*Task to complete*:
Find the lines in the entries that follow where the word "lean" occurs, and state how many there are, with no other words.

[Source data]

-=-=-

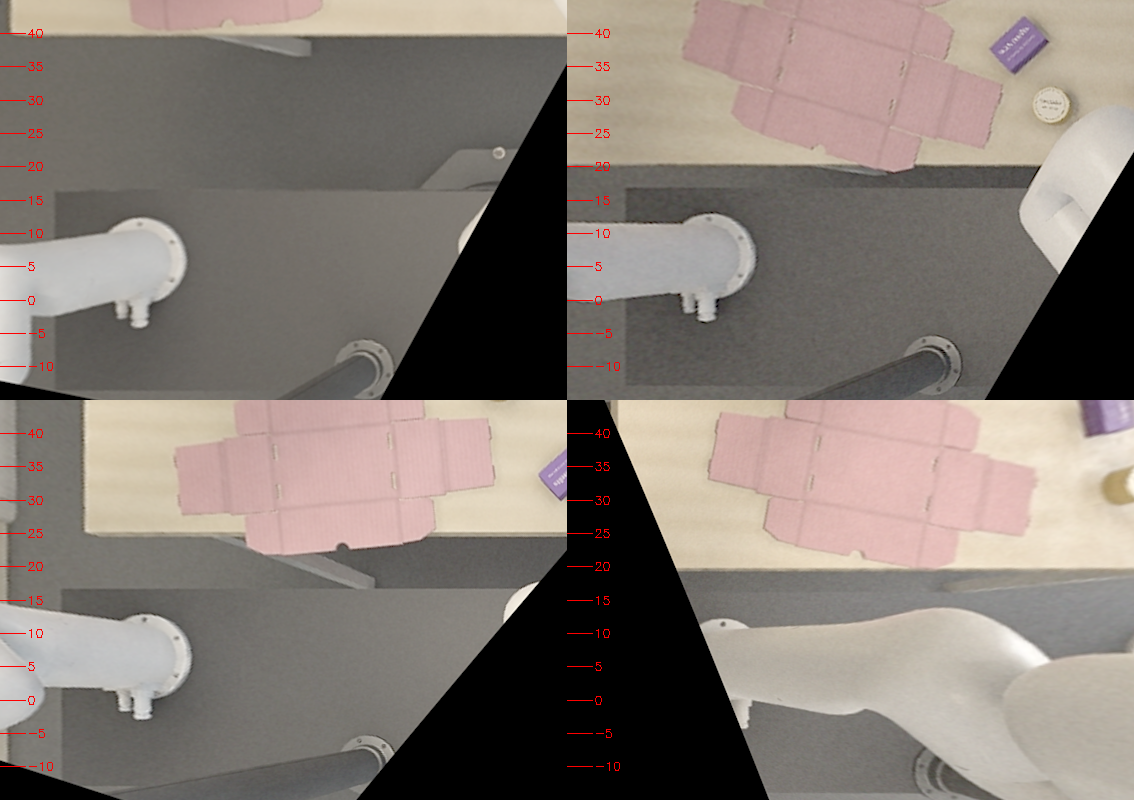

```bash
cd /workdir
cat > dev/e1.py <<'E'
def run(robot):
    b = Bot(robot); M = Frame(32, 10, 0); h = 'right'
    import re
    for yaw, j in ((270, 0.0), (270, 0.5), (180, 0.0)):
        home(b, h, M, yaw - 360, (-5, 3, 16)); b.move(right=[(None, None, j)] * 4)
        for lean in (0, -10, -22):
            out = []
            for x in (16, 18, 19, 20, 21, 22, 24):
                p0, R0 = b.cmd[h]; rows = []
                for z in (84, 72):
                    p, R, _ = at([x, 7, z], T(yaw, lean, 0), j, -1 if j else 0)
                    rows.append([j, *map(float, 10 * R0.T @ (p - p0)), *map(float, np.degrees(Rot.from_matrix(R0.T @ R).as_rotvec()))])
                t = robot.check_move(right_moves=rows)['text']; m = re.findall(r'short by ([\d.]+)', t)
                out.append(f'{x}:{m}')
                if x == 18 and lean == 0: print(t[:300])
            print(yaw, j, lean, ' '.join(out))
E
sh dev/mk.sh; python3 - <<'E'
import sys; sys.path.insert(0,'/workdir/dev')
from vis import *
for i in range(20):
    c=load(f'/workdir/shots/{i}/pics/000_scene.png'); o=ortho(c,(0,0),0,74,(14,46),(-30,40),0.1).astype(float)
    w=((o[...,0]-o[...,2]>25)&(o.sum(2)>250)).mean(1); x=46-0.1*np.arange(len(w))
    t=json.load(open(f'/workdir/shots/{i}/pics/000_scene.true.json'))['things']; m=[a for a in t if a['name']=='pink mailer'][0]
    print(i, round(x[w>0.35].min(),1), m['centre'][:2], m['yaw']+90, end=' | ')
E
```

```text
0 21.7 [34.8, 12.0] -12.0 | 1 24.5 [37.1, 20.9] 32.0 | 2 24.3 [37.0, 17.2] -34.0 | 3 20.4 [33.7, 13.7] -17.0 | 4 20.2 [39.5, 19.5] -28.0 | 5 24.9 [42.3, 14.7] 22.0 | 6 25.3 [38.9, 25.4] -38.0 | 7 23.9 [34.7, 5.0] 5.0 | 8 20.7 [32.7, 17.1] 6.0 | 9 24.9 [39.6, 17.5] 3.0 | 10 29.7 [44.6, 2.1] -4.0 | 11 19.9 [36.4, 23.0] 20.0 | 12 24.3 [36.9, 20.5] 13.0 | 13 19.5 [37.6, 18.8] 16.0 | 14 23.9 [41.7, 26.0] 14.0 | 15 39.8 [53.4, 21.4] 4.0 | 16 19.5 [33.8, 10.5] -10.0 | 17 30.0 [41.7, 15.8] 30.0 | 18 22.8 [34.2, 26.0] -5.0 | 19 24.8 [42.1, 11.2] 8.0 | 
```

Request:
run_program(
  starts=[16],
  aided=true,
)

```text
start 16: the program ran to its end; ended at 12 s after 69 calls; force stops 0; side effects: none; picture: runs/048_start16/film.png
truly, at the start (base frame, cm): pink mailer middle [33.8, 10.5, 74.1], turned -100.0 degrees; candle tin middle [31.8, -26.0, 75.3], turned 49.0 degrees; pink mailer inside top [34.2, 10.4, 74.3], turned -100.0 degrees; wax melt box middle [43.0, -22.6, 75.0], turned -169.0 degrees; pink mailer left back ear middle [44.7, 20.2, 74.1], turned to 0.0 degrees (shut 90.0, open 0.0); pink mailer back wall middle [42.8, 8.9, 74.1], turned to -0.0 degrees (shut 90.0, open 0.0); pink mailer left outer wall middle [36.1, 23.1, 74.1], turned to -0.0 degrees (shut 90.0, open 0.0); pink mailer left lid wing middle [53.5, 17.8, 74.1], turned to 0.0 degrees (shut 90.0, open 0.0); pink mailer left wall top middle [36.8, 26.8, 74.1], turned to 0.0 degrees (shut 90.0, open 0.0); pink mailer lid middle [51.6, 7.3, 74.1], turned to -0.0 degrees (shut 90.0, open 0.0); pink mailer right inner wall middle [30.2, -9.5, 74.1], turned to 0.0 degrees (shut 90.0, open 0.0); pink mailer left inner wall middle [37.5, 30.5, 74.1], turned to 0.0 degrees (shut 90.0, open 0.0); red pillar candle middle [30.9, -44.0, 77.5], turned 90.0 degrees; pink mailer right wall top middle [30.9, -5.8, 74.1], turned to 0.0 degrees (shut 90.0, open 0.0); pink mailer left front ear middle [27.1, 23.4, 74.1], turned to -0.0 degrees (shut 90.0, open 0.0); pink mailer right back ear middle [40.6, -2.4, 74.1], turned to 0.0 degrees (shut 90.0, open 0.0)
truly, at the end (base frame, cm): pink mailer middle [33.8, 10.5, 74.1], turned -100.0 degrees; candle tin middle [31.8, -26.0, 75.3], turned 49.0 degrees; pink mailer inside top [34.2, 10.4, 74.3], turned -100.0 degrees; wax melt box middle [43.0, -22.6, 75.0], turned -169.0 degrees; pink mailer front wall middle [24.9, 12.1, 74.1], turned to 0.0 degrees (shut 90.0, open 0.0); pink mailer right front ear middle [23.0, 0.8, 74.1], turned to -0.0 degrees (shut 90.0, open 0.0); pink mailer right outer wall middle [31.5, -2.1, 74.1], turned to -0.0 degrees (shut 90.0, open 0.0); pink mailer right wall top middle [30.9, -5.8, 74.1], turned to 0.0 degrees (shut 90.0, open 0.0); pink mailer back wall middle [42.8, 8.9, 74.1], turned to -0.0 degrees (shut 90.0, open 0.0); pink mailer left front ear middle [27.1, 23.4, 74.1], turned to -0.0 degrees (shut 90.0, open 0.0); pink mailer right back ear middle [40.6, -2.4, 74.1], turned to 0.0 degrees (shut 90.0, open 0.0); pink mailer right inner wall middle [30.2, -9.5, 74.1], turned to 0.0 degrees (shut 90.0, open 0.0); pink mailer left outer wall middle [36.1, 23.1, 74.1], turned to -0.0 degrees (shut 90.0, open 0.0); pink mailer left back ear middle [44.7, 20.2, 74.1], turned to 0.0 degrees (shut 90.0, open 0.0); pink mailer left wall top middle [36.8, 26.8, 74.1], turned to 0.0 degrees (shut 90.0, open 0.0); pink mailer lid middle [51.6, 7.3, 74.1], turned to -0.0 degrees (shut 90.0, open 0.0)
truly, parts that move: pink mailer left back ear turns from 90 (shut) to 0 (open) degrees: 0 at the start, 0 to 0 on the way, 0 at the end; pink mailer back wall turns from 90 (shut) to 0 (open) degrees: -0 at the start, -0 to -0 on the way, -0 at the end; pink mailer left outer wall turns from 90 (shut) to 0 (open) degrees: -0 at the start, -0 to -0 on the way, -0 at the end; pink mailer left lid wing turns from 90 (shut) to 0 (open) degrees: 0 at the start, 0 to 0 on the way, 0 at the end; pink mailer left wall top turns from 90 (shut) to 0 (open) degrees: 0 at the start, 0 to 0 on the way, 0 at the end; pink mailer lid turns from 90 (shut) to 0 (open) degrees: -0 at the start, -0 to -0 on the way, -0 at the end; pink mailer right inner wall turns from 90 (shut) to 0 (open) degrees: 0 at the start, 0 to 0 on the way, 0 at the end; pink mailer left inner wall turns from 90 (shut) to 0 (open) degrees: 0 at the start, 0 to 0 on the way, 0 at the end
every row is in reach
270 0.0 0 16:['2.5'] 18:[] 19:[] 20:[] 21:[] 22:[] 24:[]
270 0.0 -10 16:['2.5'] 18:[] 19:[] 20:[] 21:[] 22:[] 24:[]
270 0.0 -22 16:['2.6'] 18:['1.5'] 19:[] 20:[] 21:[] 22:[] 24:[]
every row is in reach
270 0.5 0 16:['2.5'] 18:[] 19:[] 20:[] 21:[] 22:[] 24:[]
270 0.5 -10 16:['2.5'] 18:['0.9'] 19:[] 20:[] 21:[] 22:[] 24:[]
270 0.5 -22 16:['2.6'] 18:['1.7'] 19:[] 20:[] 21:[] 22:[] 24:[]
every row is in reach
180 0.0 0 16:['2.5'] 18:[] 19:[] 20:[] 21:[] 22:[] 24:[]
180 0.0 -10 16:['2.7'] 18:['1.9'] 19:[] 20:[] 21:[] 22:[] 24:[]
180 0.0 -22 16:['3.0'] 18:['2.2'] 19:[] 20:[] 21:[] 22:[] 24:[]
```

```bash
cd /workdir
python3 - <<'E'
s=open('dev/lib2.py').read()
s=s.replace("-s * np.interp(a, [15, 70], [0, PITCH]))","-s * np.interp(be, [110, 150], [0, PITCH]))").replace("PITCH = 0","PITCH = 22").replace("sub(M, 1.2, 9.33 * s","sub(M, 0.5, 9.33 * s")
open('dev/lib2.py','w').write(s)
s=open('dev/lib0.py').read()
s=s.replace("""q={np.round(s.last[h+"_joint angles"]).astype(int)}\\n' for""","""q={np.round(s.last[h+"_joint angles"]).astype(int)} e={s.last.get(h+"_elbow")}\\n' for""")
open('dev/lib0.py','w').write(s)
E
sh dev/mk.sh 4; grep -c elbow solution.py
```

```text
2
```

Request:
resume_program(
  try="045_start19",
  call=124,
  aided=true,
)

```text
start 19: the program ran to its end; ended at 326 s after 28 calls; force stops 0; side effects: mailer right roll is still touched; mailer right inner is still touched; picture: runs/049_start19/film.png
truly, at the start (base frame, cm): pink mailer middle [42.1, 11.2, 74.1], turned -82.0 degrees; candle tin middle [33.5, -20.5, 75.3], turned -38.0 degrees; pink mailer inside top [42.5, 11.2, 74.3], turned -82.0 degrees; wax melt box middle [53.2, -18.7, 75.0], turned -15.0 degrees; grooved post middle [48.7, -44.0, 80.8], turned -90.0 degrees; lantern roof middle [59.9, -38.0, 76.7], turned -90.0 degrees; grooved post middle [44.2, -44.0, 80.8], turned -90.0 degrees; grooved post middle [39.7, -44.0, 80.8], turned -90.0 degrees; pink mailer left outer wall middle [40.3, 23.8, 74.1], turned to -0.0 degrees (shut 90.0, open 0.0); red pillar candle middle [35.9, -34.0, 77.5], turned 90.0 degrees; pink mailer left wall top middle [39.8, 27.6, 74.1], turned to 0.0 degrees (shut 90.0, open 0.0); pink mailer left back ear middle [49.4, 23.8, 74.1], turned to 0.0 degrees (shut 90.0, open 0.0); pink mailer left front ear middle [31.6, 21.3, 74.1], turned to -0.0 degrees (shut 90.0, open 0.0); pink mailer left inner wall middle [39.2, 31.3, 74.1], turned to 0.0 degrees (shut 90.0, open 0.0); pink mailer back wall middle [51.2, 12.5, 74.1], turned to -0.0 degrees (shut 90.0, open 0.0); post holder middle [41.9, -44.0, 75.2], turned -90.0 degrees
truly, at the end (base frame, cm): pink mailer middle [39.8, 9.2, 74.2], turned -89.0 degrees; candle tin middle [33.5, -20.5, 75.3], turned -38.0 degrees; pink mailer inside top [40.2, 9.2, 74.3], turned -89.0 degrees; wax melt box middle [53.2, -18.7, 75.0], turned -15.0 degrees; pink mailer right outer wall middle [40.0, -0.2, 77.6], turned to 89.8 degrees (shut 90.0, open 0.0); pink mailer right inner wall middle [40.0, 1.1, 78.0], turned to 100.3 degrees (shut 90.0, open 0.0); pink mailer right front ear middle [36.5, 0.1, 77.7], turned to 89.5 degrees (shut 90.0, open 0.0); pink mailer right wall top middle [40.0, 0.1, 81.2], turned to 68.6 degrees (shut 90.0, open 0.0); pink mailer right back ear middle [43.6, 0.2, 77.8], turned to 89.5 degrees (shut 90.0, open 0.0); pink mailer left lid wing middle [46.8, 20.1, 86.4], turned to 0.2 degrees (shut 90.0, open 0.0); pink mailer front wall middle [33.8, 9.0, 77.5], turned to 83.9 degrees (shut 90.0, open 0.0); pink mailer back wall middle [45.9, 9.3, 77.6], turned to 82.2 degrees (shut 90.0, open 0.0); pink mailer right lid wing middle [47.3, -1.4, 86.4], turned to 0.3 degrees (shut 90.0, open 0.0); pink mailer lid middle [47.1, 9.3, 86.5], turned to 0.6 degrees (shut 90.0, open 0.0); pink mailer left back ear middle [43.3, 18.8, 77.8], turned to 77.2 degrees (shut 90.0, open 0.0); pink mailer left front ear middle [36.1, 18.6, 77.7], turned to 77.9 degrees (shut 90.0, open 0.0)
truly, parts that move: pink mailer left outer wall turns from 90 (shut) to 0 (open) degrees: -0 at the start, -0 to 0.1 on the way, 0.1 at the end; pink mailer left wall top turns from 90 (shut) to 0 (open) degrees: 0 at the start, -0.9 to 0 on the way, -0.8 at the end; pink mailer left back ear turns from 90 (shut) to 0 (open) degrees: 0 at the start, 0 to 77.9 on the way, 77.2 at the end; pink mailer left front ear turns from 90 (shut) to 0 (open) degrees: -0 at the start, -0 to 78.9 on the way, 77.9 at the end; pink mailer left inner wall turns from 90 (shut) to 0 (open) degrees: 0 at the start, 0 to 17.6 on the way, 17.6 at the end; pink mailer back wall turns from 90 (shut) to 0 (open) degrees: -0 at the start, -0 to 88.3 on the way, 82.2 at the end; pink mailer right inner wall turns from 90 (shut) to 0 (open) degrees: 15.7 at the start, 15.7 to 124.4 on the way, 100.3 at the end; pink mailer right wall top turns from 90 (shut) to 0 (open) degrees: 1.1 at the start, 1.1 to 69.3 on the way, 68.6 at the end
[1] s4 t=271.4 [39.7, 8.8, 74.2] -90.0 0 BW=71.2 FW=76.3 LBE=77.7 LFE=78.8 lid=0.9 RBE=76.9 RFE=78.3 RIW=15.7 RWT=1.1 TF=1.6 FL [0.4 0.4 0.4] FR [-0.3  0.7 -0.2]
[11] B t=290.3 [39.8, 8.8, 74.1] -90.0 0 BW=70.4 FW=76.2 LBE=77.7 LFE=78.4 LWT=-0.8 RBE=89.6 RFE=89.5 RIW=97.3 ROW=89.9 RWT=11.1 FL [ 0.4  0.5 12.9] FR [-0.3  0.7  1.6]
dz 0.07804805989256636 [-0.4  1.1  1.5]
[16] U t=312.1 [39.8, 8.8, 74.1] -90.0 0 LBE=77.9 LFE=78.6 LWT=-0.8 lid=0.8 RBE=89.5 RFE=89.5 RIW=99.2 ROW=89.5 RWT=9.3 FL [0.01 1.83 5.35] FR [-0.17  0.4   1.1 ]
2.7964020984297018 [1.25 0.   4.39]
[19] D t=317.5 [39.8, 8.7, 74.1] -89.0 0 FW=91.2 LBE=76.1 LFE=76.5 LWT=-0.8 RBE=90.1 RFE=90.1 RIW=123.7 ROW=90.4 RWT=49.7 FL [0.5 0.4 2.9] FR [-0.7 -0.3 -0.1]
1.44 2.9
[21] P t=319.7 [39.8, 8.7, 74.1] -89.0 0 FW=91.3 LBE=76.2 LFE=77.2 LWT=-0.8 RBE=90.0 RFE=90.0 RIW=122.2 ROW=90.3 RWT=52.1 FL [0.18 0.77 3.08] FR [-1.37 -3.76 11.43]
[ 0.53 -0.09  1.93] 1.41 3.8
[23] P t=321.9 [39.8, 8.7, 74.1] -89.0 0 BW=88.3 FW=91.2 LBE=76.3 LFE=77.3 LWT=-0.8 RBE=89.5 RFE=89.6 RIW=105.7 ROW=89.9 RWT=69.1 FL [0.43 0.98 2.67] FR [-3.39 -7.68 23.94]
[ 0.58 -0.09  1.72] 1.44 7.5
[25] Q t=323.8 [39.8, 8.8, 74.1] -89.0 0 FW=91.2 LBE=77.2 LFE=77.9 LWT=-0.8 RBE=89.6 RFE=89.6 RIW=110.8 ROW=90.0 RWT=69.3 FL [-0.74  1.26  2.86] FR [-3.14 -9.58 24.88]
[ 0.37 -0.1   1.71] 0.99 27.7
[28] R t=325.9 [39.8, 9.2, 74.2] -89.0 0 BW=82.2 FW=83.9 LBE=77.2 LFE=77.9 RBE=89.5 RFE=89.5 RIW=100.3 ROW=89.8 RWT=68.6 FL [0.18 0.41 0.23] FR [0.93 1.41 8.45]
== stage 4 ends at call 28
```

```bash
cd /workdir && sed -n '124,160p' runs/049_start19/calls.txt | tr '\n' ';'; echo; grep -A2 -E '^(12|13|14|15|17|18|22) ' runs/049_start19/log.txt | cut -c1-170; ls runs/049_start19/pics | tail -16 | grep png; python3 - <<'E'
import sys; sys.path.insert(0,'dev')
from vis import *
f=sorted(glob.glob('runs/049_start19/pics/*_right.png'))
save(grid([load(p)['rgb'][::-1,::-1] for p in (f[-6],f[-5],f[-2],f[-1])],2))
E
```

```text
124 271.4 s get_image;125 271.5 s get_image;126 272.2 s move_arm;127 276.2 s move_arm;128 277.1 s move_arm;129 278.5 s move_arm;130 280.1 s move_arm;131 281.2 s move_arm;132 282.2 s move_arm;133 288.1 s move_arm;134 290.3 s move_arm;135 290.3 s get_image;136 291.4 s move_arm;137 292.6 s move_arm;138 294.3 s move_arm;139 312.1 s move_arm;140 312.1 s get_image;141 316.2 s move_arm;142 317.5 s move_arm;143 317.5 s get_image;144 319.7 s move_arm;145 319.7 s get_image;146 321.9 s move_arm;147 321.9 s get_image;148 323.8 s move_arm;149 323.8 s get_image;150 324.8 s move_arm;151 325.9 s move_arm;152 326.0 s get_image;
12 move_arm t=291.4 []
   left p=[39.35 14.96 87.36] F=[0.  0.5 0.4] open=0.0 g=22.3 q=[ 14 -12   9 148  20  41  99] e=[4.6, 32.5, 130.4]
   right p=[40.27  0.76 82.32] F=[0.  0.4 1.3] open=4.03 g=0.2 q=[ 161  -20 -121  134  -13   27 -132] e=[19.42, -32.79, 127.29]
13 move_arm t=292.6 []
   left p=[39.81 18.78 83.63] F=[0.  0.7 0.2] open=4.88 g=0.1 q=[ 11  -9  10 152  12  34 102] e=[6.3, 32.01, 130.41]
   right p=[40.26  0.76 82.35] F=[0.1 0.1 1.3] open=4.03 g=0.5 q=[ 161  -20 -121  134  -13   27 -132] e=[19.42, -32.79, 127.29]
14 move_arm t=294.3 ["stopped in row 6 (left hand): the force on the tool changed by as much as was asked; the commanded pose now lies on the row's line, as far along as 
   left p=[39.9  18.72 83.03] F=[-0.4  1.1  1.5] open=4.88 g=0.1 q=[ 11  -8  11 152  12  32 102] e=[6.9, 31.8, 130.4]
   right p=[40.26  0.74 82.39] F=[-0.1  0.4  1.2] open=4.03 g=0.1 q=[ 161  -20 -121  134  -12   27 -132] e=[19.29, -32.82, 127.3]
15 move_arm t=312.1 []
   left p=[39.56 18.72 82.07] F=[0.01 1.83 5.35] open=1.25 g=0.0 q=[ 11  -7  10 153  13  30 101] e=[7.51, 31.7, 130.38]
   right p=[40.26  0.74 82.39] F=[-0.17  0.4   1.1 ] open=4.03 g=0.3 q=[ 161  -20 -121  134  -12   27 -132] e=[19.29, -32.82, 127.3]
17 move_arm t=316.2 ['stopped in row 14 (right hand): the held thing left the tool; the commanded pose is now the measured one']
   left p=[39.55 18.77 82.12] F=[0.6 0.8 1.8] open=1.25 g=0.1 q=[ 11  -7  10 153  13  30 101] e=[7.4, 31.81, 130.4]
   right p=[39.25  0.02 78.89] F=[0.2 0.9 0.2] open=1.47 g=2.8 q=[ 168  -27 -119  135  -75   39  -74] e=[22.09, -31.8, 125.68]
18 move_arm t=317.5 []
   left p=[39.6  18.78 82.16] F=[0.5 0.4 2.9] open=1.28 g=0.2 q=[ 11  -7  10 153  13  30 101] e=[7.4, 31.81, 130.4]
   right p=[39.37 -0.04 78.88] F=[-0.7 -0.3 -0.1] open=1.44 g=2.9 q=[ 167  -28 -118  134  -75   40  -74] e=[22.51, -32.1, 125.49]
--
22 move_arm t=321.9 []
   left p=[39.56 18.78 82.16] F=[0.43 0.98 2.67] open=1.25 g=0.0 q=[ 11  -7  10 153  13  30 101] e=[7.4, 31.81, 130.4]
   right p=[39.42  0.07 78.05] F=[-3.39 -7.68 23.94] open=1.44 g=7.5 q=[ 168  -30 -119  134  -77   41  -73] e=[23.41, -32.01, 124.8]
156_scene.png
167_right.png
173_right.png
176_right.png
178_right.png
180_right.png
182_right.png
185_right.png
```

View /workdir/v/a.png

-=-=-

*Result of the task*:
4